Margaret Fink AO (b. 1933), film producer, was a key figure in the renaissance of Australian cinema in the 1970s. She became associated with the Sydney Push while working as a high school art teacher in the early 1950s and, around this time, decided that she wanted to make films. She married businessman Leon Fink in 1961, placing her creative ambitions on hold while raising her three children. They lived in a mansion in Woollahra and Fink was renowned for her riotous dinner parties with friends such as Clive James, Barry Humphries and Germaine Greer. In 1975, her film adaptation of David Williamsons The Removalists established Fink as a 'hands-on' producer who worked closely with her director. Her collaboration with young director, Gillian Armstrong, on the award-winning My Brilliant Career (1979) launched the careers of Armstrong and its lead actors, Judy Davis and Sam Neill. Fink also produced For Love Alone (1986) and the well-received television series Edens Lost (1988). Candy (2006), her last production, starred Heath Ledger in his final Australian film.
Kerrie Lester is known for her bold and distinctive portraits, in which the outlines of the sitters are hand-stitched. This portrait of Fink also features diamantes, a reference to Fink's well-known penchant for clothes by fashion designer Sonia Rykiel.
Gift of the artist 1999. Donated through the Australian Government's Cultural Gifts Program.
© Kerrie Lester/Copyright Agency, 2024
This portrait is of Margaret Fink, the film producer and socialite. It was made by Kerrie Lester in 1989. It is an oil painting on canvas embellished with hand-stitching and diamantes. With its frame, it measures about 1.9 metres wide by 1.2 metres tall. The frame is a very narrow dark wood.
Margaret is shown as a small but striking figure dressed in black, standing in a large sparse white room. The portrait is highly stylised. Margaret and the other elements are simplified and flat, the shapes they create outlined with stitching. The colour palette is similarly restrained mainly to creams, greys and black with a few dashes of colour. However, the surface of the painting itself is richly detailed and textured. The glistening oil paint has been applied generously in blobs and smears like buttercream icing. Parts of the canvas are embroidered, and the faceted surfaces of diamantes catch the light.
The room in which Margaret poses has pale cream walls and a grey floor marked with sketchy paint lines.
In the top left of the portrait is a small black rectangle with ‘CEILING’ in capital letters embroidered on it in white thread. From the middle of the rectangle a chain descends with a star dangling from it. The star is white with black outlines drawn to look three dimensional. It is an explosion of long pointy sharp-looking pyramids jutting out at different angles. A vertical line of black stitching to the left of the painting divides a smaller greyer wall on the left with a longer lighter cream wall on the right. The stitching then runs beneath the long wall, indicating where it meets the floor. The floor has been painted with layers of loose swirling brush strokes over a slightly darker grey ground.

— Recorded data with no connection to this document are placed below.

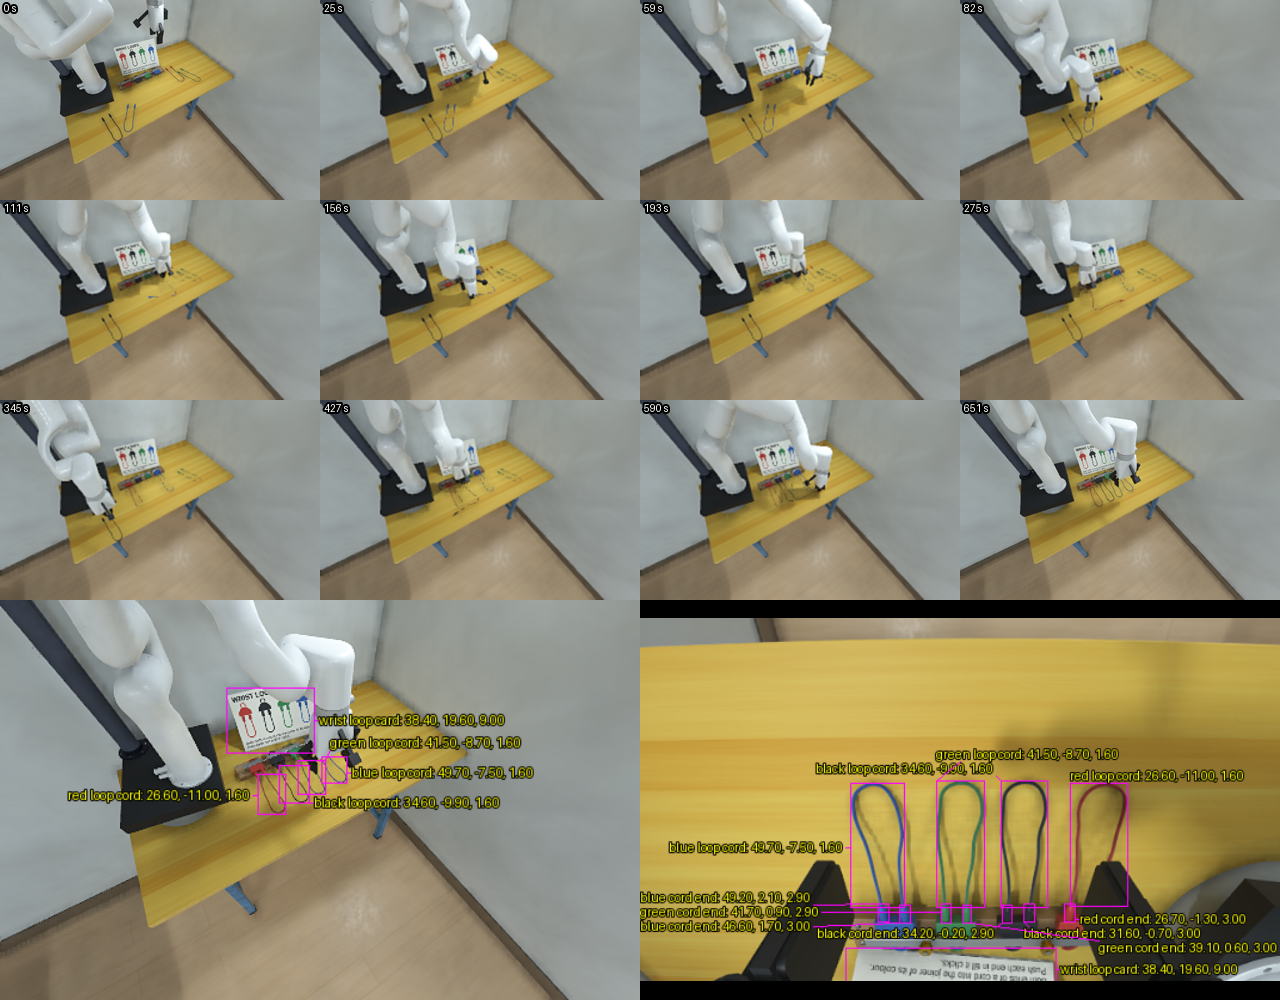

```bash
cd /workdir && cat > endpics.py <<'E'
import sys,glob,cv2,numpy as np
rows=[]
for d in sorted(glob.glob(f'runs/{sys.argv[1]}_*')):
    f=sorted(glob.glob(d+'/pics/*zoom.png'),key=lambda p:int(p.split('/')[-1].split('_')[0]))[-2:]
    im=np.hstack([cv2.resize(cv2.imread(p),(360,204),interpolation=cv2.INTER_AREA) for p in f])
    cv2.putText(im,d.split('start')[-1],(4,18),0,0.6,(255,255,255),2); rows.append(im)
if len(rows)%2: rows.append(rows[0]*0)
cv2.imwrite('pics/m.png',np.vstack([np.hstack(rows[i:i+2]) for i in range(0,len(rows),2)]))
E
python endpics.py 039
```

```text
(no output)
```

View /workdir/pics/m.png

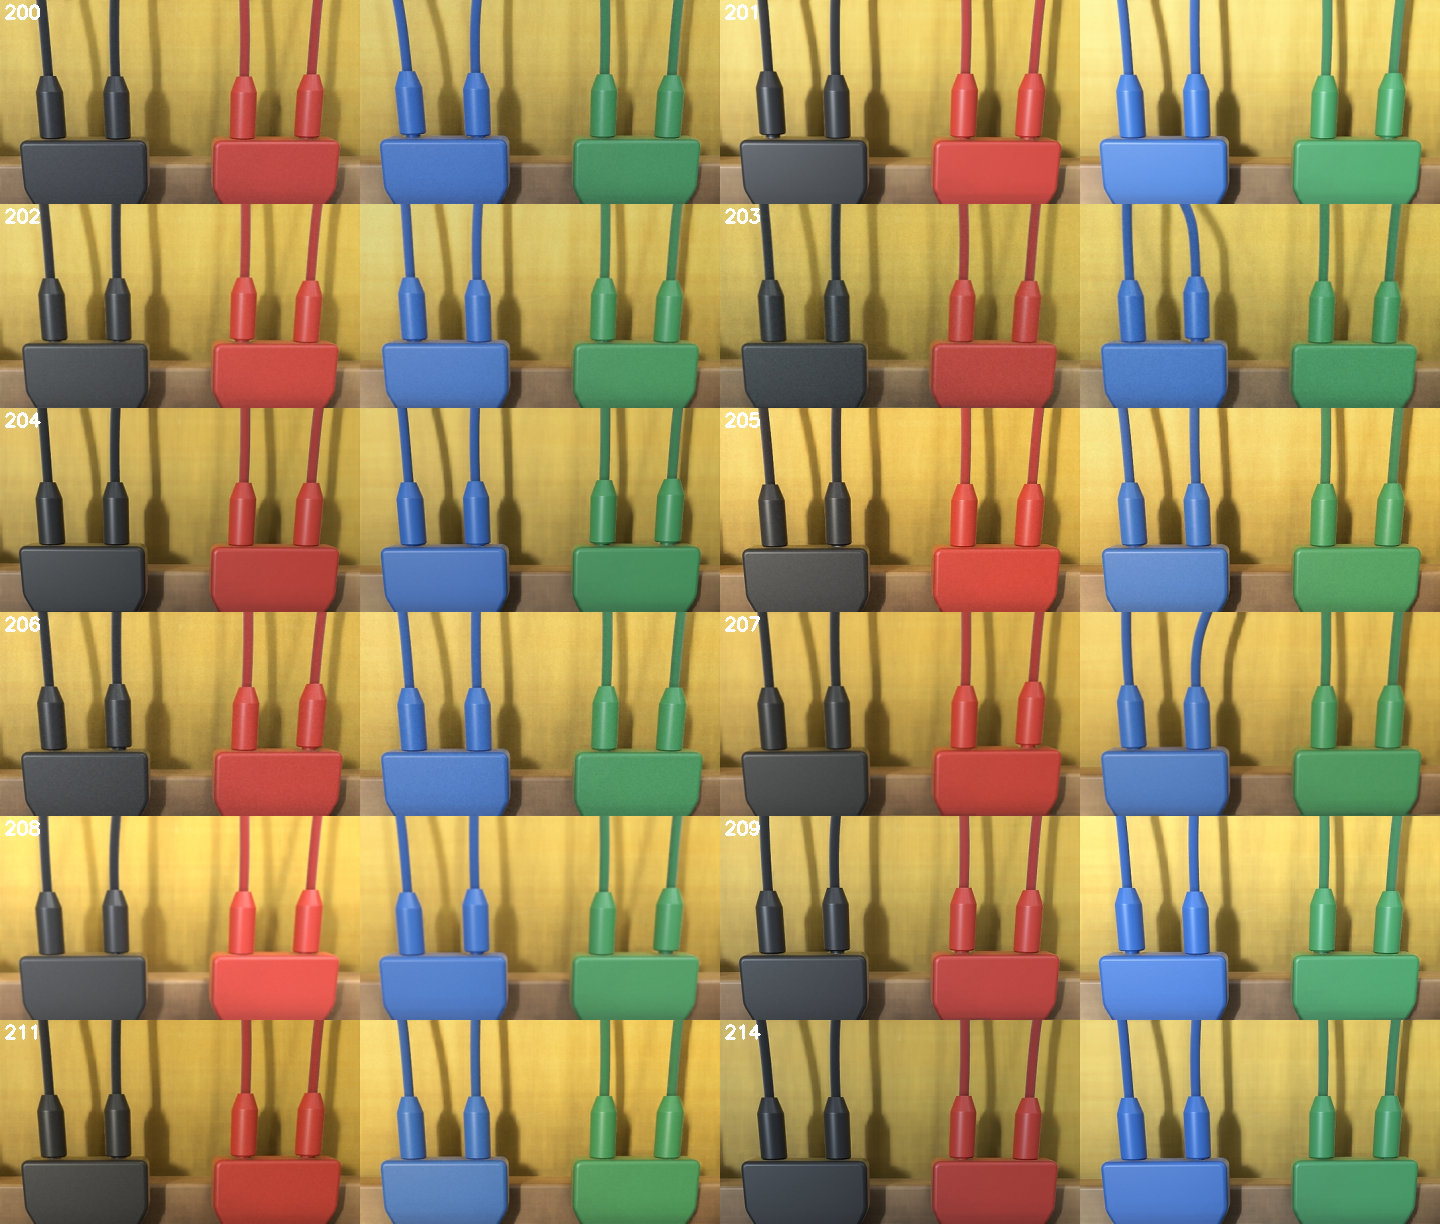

Along the wall to the right of the star are two doors. Both are closed. They are painted yellow-cream, each decorated with four rectangular panels. In the middle of the door on the right is a metallic gold rectangle with ‘DOWN’ in capital letters written on it in black thread.
Beneath this door is a flat triangle painted with a web of irregular black brush strokes over a pale peach ground. A large clear vase of orange and pink flowers sits on this triangle.
Margaret is in the foreground of the portrait, left of centre, between the star and doors. The black stitched line where walls and floor meet runs behind her at waist height. She is posed standing, front on.
Margaret wears a black hat with a rounded crown and narrow upturned brim set on an angle. A sliver of her short black hair peeps between her hat and ear. Her earrings sparkle, each with a large round glittering diamante at its centre surrounded by a ring of smaller jewels.
Margaret’s oval face is turned slightly towards the left of the image. Her skin is a pale pink, her features outlined in black thread. Margaret’s eyebrows soar up, each a single line of embroidery. Her eyes look directly at us, wide open, almond shaped and a greenish brown. Beneath her nose are rather angular crimson lips closed in a straight line.
Margaret’s body is a flat black silhouette. She wears a voluminous black top, the neck high and square, shoulders broad, sleeves long. Her arms bend at the elbow. The tops of pink wrists are visible; her hands are hidden in her pockets. The loose fabric of her top reaches almost to her knees.
A black sash outlined with white stitching runs over her chest, curving from her right shoulder and beneath her left arm. The words ‘DEGALA-SOIREE D’ in capital letters are written on the sash in diamantes. Margaret wears fitted black trousers. Her left leg faces front on with the triangular toe of her shoe, decorated in more diamantes, pointing down like a black arrow. Margaret’s right leg is angled out, her sharp black kitten heel also ornamented with diamantes, is side on.
On the floor to the left of Margaret the paint work is a slightly darker blur of grey, indicating her shadow.
In the lower right corner of the painting the artist has embroidered her name, ‘Lester,’ backwards, in black thread.